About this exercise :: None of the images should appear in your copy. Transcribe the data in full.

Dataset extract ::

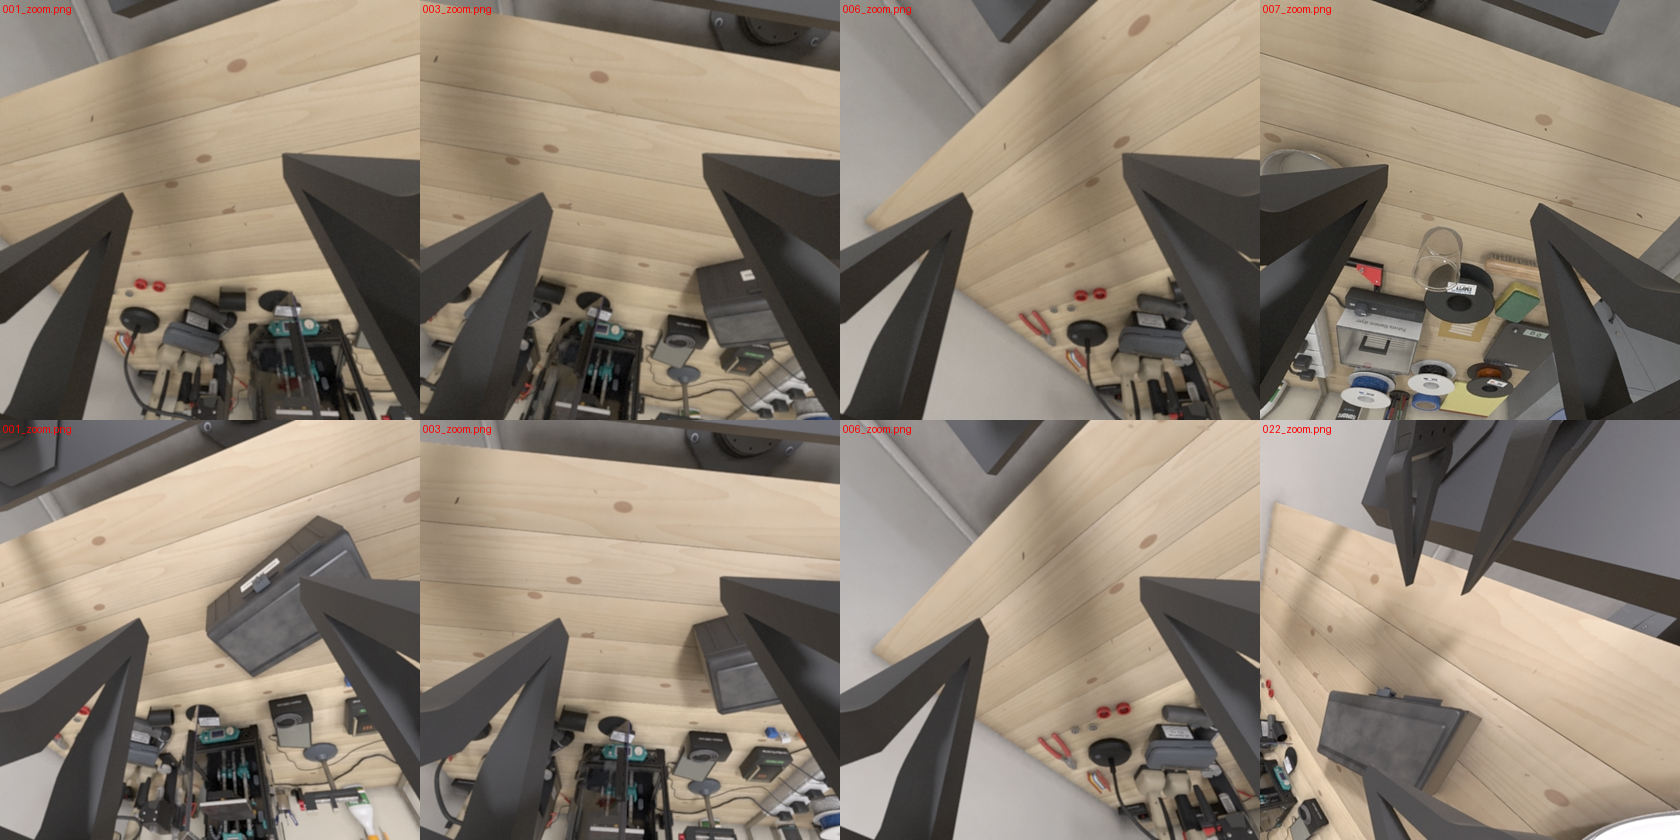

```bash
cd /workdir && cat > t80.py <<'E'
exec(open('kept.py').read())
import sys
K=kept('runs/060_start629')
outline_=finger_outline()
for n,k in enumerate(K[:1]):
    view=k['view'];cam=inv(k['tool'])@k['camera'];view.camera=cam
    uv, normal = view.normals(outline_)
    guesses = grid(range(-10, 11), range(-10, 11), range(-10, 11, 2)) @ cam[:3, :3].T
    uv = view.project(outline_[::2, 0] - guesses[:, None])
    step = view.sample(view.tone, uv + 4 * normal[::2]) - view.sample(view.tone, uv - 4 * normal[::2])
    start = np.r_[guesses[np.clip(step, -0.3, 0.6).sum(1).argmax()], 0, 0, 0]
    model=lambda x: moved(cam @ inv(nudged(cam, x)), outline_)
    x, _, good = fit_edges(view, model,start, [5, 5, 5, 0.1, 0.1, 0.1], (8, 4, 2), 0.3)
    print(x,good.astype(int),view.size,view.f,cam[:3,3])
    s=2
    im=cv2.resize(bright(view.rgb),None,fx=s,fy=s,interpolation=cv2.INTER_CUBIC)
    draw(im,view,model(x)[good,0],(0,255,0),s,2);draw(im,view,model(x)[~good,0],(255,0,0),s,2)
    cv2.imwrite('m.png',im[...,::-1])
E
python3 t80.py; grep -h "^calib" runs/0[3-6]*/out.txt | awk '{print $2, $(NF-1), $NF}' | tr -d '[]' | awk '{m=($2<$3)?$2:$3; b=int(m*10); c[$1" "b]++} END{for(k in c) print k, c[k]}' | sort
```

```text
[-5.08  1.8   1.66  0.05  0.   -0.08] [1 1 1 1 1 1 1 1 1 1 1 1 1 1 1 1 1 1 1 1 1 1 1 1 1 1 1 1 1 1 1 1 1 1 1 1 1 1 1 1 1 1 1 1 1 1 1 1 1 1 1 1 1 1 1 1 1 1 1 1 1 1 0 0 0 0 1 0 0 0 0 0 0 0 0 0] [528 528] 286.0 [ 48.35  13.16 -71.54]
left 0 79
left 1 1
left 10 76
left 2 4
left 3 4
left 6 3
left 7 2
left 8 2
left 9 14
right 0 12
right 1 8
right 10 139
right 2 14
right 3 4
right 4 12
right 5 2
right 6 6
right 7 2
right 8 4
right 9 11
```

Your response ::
```bash
cd /workdir && cat > t80.py <<'E'
exec(open('kept.py').read())
import sys
K=kept('runs/060_start629')
outline_=finger_outline()
for n,k in enumerate(K[:1]):
    view=k['view'];cam=inv(k['tool'])@k['camera'];view.camera=cam
    uv, normal = view.normals(outline_)
    guesses = grid(range(-10, 11), range(-10, 11), range(-10, 11, 2)) @ cam[:3, :3].T
    uv = view.project(outline_[::2, 0] - guesses[:, None])
    step = view.sample(view.tone, uv + 4 * normal[::2]) - view.sample(view.tone, uv - 4 * normal[::2])
    start = np.r_[guesses[np.clip(step, -0.3, 0.6).sum(1).argmax()], 0, 0, 0]
    model=lambda x: moved(cam @ inv(nudged(cam, x)), outline_)
    x, _, good = fit_edges(view, model,start, [5, 5, 5, 0.1, 0.1, 0.1], (8, 4, 2), 0.3)
    print(x,good.astype(int),view.size,view.f,cam[:3,3])
    s=2
    im=cv2.resize(bright(view.rgb),None,fx=s,fy=s,interpolation=cv2.INTER_CUBIC)
    draw(im,view,model(x)[good,0],(0,255,0),s,2);draw(im,view,model(x)[~good,0],(255,0,0),s,2)
    cv2.imwrite('m.png',im[...,::-1])
E
python3 t80.py; grep -h "^calib" runs/0[3-6]*/out.txt | awk '{print $2, $(NF-1), $NF}' | tr -d '[]' | awk '{m=($2<$3)?$2:$3; b=int(m*10); c[$1" "b]++} END{for(k in c) print k, c[k]}' | sort
```

```text
[-5.08  1.8   1.66  0.05  0.   -0.08] [1 1 1 1 1 1 1 1 1 1 1 1 1 1 1 1 1 1 1 1 1 1 1 1 1 1 1 1 1 1 1 1 1 1 1 1 1 1 1 1 1 1 1 1 1 1 1 1 1 1 1 1 1 1 1 1 1 1 1 1 1 1 0 0 0 0 1 0 0 0 0 0 0 0 0 0] [528 528] 286.0 [ 48.35  13.16 -71.54]
left 0 79
left 1 1
left 10 76
left 2 4
left 3 4
left 6 3
left 7 2
left 8 2
left 9 14
right 0 12
right 1 8
right 10 139
right 2 14
right 3 4
right 4 12
right 5 2
right 6 6
right 7 2
right 8 4
right 9 11
```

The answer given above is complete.